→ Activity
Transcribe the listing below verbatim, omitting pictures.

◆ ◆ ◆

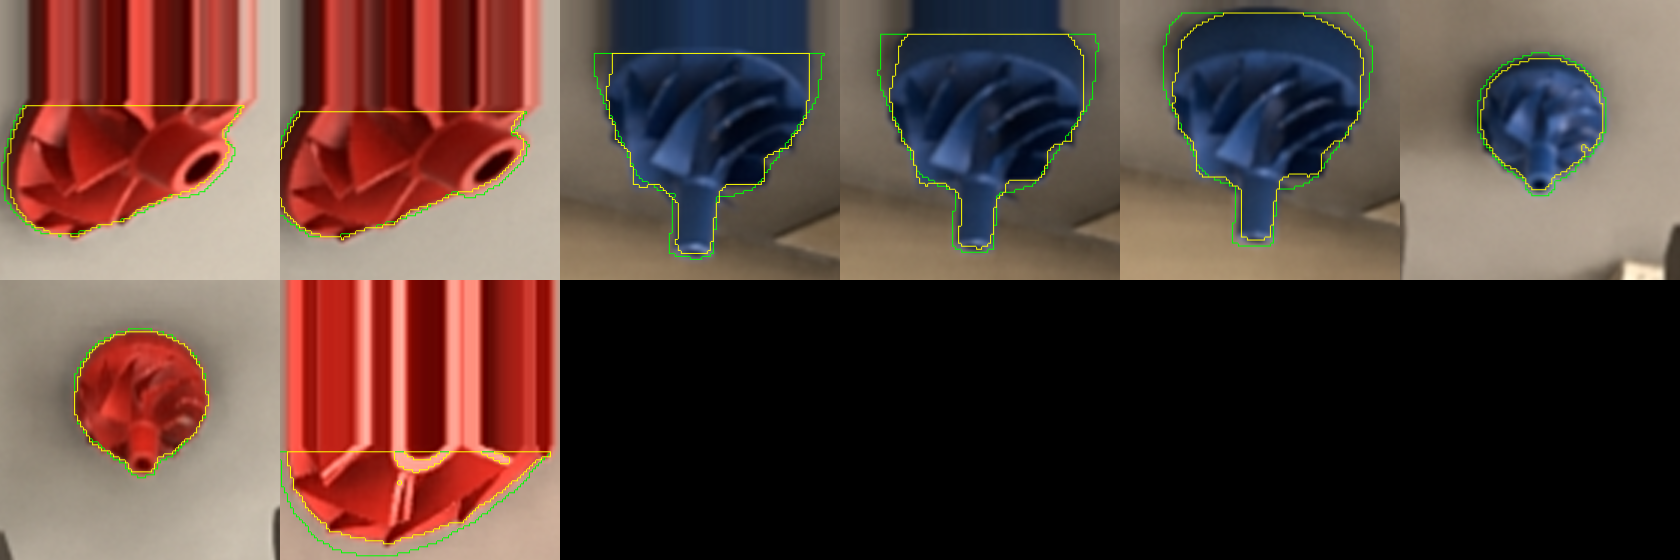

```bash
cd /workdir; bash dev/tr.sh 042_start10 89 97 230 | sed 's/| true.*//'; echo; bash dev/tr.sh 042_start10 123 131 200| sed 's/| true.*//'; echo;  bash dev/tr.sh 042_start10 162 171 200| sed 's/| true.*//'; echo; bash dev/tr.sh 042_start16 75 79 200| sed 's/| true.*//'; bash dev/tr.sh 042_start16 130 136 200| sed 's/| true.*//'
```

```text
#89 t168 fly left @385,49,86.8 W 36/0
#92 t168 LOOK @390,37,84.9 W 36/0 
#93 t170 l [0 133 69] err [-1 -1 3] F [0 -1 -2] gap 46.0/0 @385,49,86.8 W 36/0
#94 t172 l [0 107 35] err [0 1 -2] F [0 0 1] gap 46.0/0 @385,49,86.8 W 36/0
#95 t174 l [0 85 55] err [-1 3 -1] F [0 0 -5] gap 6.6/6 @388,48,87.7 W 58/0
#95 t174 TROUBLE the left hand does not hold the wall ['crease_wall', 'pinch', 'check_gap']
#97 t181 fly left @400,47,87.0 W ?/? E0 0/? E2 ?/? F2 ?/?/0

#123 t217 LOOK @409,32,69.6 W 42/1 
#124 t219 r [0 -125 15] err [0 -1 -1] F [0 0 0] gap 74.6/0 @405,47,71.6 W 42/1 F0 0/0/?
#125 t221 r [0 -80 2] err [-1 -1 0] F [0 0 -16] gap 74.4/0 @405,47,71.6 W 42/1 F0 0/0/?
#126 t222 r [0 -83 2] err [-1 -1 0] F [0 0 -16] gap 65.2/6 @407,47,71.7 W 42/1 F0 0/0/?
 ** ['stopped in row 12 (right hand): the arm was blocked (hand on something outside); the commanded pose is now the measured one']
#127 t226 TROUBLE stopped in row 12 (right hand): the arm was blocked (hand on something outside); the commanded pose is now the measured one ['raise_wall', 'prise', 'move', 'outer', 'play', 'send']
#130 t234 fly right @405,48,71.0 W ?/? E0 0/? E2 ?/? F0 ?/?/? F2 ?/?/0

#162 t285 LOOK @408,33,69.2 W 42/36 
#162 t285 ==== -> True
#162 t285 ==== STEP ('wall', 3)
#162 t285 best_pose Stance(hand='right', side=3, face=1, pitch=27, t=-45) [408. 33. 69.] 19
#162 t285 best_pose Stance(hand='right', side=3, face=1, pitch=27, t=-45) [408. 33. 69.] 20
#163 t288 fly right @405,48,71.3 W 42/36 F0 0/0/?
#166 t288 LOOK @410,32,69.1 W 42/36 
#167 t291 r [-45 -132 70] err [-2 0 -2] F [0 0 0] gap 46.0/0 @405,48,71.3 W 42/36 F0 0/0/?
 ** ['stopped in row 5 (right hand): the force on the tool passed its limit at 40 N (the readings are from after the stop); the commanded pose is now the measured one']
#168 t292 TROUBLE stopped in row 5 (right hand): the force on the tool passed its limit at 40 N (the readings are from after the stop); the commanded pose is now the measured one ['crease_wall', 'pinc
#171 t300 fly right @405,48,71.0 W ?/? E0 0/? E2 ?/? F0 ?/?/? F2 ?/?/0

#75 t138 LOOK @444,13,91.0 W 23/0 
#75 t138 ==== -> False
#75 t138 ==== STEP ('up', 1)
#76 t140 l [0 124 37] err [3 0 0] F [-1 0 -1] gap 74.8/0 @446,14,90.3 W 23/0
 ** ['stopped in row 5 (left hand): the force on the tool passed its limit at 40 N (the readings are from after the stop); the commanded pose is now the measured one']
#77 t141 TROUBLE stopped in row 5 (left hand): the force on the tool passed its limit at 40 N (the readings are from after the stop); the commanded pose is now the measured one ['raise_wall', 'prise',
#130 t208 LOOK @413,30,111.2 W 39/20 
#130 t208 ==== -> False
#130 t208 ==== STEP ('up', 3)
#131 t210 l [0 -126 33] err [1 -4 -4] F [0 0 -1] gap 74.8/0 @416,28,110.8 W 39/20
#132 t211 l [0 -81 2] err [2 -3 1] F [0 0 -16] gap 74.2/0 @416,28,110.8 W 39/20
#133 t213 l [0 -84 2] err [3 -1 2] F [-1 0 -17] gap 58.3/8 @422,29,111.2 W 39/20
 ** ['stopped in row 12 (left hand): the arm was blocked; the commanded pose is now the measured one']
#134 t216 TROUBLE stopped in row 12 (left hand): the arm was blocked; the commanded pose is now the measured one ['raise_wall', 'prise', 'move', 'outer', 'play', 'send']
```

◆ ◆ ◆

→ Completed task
```bash
cd /workdir; bash dev/tr.sh 042_start10 89 97 230 | sed 's/| true.*//'; echo; bash dev/tr.sh 042_start10 123 131 200| sed 's/| true.*//'; echo;  bash dev/tr.sh 042_start10 162 171 200| sed 's/| true.*//'; echo; bash dev/tr.sh 042_start16 75 79 200| sed 's/| true.*//'; bash dev/tr.sh 042_start16 130 136 200| sed 's/| true.*//'
```

```text
#89 t168 fly left @385,49,86.8 W 36/0
#92 t168 LOOK @390,37,84.9 W 36/0 
#93 t170 l [0 133 69] err [-1 -1 3] F [0 -1 -2] gap 46.0/0 @385,49,86.8 W 36/0
#94 t172 l [0 107 35] err [0 1 -2] F [0 0 1] gap 46.0/0 @385,49,86.8 W 36/0
#95 t174 l [0 85 55] err [-1 3 -1] F [0 0 -5] gap 6.6/6 @388,48,87.7 W 58/0
#95 t174 TROUBLE the left hand does not hold the wall ['crease_wall', 'pinch', 'check_gap']
#97 t181 fly left @400,47,87.0 W ?/? E0 0/? E2 ?/? F2 ?/?/0

#123 t217 LOOK @409,32,69.6 W 42/1 
#124 t219 r [0 -125 15] err [0 -1 -1] F [0 0 0] gap 74.6/0 @405,47,71.6 W 42/1 F0 0/0/?
#125 t221 r [0 -80 2] err [-1 -1 0] F [0 0 -16] gap 74.4/0 @405,47,71.6 W 42/1 F0 0/0/?
#126 t222 r [0 -83 2] err [-1 -1 0] F [0 0 -16] gap 65.2/6 @407,47,71.7 W 42/1 F0 0/0/?
 ** ['stopped in row 12 (right hand): the arm was blocked (hand on something outside); the commanded pose is now the measured one']
#127 t226 TROUBLE stopped in row 12 (right hand): the arm was blocked (hand on something outside); the commanded pose is now the measured one ['raise_wall', 'prise', 'move', 'outer', 'play', 'send']
#130 t234 fly right @405,48,71.0 W ?/? E0 0/? E2 ?/? F0 ?/?/? F2 ?/?/0

#162 t285 LOOK @408,33,69.2 W 42/36 
#162 t285 ==== -> True
#162 t285 ==== STEP ('wall', 3)
#162 t285 best_pose Stance(hand='right', side=3, face=1, pitch=27, t=-45) [408. 33. 69.] 19
#162 t285 best_pose Stance(hand='right', side=3, face=1, pitch=27, t=-45) [408. 33. 69.] 20
#163 t288 fly right @405,48,71.3 W 42/36 F0 0/0/?
#166 t288 LOOK @410,32,69.1 W 42/36 
#167 t291 r [-45 -132 70] err [-2 0 -2] F [0 0 0] gap 46.0/0 @405,48,71.3 W 42/36 F0 0/0/?
 ** ['stopped in row 5 (right hand): the force on the tool passed its limit at 40 N (the readings are from after the stop); the commanded pose is now the measured one']
#168 t292 TROUBLE stopped in row 5 (right hand): the force on the tool passed its limit at 40 N (the readings are from after the stop); the commanded pose is now the measured one ['crease_wall', 'pinc
#171 t300 fly right @405,48,71.0 W ?/? E0 0/? E2 ?/? F0 ?/?/? F2 ?/?/0

#75 t138 LOOK @444,13,91.0 W 23/0 
#75 t138 ==== -> False
#75 t138 ==== STEP ('up', 1)
#76 t140 l [0 124 37] err [3 0 0] F [-1 0 -1] gap 74.8/0 @446,14,90.3 W 23/0
 ** ['stopped in row 5 (left hand): the force on the tool passed its limit at 40 N (the readings are from after the stop); the commanded pose is now the measured one']
#77 t141 TROUBLE stopped in row 5 (left hand): the force on the tool passed its limit at 40 N (the readings are from after the stop); the commanded pose is now the measured one ['raise_wall', 'prise',
#130 t208 LOOK @413,30,111.2 W 39/20 
#130 t208 ==== -> False
#130 t208 ==== STEP ('up', 3)
#131 t210 l [0 -126 33] err [1 -4 -4] F [0 0 -1] gap 74.8/0 @416,28,110.8 W 39/20
#132 t211 l [0 -81 2] err [2 -3 1] F [0 0 -16] gap 74.2/0 @416,28,110.8 W 39/20
#133 t213 l [0 -84 2] err [3 -1 2] F [-1 0 -17] gap 58.3/8 @422,29,111.2 W 39/20
 ** ['stopped in row 12 (left hand): the arm was blocked; the commanded pose is now the measured one']
#134 t216 TROUBLE stopped in row 12 (left hand): the arm was blocked; the commanded pose is now the measured one ['raise_wall', 'prise', 'move', 'outer', 'play', 'send']
```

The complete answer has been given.